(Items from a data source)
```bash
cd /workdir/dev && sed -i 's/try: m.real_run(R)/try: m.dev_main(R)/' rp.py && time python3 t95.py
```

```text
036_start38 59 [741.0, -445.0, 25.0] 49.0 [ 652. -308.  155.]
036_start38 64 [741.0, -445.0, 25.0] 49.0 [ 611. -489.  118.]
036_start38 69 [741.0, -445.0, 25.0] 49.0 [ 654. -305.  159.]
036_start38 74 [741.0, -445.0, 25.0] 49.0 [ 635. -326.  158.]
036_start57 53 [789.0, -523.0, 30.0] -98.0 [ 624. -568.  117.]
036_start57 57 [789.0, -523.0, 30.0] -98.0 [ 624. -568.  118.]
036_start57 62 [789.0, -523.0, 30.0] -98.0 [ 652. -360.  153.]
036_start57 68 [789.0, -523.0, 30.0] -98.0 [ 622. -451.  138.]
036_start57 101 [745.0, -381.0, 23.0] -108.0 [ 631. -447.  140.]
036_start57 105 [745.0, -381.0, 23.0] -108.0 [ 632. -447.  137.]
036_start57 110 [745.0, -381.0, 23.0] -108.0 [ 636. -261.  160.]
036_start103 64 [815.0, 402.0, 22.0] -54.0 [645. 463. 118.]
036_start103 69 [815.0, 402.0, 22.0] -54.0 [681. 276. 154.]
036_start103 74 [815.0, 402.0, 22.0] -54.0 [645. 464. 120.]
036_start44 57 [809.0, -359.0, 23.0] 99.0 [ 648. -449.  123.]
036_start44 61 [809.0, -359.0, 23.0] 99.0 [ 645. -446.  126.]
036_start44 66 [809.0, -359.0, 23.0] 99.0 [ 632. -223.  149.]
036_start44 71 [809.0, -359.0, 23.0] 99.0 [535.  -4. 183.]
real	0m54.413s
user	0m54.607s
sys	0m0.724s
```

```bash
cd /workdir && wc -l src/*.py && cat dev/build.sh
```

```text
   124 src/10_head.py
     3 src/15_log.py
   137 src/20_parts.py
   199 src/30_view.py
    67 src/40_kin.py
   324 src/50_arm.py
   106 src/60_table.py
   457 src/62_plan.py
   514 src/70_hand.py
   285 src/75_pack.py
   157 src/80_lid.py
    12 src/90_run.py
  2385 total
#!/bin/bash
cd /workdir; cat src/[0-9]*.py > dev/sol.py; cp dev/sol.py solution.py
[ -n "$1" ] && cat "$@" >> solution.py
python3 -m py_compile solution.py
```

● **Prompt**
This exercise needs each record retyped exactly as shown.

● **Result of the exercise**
```bash
cd /workdir/dev && sed -i 's/try: m.real_run(R)/try: m.dev_main(R)/' rp.py && time python3 t95.py
```

```text
036_start38 59 [741.0, -445.0, 25.0] 49.0 [ 652. -308.  155.]
036_start38 64 [741.0, -445.0, 25.0] 49.0 [ 611. -489.  118.]
036_start38 69 [741.0, -445.0, 25.0] 49.0 [ 654. -305.  159.]
036_start38 74 [741.0, -445.0, 25.0] 49.0 [ 635. -326.  158.]
036_start57 53 [789.0, -523.0, 30.0] -98.0 [ 624. -568.  117.]
036_start57 57 [789.0, -523.0, 30.0] -98.0 [ 624. -568.  118.]
036_start57 62 [789.0, -523.0, 30.0] -98.0 [ 652. -360.  153.]
036_start57 68 [789.0, -523.0, 30.0] -98.0 [ 622. -451.  138.]
036_start57 101 [745.0, -381.0, 23.0] -108.0 [ 631. -447.  140.]
036_start57 105 [745.0, -381.0, 23.0] -108.0 [ 632. -447.  137.]
036_start57 110 [745.0, -381.0, 23.0] -108.0 [ 636. -261.  160.]
036_start103 64 [815.0, 402.0, 22.0] -54.0 [645. 463. 118.]
036_start103 69 [815.0, 402.0, 22.0] -54.0 [681. 276. 154.]
036_start103 74 [815.0, 402.0, 22.0] -54.0 [645. 464. 120.]
036_start44 57 [809.0, -359.0, 23.0] 99.0 [ 648. -449.  123.]
036_start44 61 [809.0, -359.0, 23.0] 99.0 [ 645. -446.  126.]
036_start44 66 [809.0, -359.0, 23.0] 99.0 [ 632. -223.  149.]
036_start44 71 [809.0, -359.0, 23.0] 99.0 [535.  -4. 183.]
real	0m54.413s
user	0m54.607s
sys	0m0.724s
```

```bash
cd /workdir && wc -l src/*.py && cat dev/build.sh
```

```text
   124 src/10_head.py
     3 src/15_log.py
   137 src/20_parts.py
   199 src/30_view.py
    67 src/40_kin.py
   324 src/50_arm.py
   106 src/60_table.py
   457 src/62_plan.py
   514 src/70_hand.py
   285 src/75_pack.py
   157 src/80_lid.py
    12 src/90_run.py
  2385 total
#!/bin/bash
cd /workdir; cat src/[0-9]*.py > dev/sol.py; cp dev/sol.py solution.py
[ -n "$1" ] && cat "$@" >> solution.py
python3 -m py_compile solution.py
```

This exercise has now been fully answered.